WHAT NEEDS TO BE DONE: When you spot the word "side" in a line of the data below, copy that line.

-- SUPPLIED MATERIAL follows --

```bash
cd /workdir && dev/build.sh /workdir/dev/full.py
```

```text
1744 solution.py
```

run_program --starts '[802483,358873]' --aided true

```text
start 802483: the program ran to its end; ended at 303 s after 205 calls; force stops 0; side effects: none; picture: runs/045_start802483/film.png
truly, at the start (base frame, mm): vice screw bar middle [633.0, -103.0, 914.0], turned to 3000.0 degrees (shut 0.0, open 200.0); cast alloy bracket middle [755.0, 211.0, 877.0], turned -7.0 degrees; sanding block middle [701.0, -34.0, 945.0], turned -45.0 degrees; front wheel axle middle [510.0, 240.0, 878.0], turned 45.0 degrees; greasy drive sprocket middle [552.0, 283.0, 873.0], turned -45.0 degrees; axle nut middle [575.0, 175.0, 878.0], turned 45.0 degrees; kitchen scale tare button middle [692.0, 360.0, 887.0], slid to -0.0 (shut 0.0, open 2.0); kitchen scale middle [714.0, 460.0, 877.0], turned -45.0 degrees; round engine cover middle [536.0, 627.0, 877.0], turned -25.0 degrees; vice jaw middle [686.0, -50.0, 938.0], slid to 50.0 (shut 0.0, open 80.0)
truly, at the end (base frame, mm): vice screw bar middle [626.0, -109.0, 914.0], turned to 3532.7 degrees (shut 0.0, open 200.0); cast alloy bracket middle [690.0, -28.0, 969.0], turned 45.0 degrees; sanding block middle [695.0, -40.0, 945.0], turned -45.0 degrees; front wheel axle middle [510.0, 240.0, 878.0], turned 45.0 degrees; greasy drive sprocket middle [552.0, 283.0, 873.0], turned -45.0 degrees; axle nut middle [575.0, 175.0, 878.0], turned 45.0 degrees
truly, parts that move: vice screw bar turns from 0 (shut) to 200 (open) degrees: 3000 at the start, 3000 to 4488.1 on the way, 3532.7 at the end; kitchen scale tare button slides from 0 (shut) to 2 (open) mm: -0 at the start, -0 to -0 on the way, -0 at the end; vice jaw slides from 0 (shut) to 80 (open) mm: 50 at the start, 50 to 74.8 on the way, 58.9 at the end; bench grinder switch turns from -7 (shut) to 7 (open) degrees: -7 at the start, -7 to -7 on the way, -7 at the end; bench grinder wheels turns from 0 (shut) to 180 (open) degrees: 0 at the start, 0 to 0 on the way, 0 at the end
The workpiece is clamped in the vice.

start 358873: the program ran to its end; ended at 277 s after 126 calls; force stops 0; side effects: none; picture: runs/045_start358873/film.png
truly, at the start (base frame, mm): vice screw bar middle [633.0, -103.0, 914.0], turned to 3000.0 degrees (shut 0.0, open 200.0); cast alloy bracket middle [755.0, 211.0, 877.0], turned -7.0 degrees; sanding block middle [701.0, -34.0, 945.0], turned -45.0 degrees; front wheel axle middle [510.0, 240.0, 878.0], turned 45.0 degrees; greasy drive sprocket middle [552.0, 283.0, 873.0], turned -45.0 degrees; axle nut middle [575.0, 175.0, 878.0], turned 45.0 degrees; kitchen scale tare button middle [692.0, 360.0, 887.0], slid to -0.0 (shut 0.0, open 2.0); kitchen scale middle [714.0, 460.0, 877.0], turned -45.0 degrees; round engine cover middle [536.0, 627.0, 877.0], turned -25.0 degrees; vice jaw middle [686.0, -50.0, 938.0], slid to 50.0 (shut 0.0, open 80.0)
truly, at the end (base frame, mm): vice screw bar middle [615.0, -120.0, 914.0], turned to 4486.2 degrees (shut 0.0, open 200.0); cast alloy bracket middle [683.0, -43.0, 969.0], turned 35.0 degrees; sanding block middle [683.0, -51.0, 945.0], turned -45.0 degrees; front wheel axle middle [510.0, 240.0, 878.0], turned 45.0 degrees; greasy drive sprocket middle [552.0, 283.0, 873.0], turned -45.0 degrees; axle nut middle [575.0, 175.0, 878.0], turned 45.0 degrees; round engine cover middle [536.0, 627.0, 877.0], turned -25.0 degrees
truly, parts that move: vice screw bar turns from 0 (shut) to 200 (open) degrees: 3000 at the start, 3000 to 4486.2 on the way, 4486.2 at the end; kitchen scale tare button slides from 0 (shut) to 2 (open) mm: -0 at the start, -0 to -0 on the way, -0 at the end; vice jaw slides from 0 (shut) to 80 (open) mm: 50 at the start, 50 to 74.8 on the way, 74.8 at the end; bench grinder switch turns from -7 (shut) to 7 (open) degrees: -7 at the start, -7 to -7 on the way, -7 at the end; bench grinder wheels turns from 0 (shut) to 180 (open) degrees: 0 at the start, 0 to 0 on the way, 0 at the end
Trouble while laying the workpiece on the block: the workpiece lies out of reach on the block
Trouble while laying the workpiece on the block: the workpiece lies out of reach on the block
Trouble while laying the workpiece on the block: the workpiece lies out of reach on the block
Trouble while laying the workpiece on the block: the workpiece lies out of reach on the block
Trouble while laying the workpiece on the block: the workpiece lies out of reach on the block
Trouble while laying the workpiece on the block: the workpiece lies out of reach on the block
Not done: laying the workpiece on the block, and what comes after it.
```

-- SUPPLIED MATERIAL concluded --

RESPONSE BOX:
start 802483: the program ran to its end; ended at 303 s after 205 calls; force stops 0; side effects: none; picture: runs/045_start802483/film.png
start 358873: the program ran to its end; ended at 277 s after 126 calls; force stops 0; side effects: none; picture: runs/045_start358873/film.png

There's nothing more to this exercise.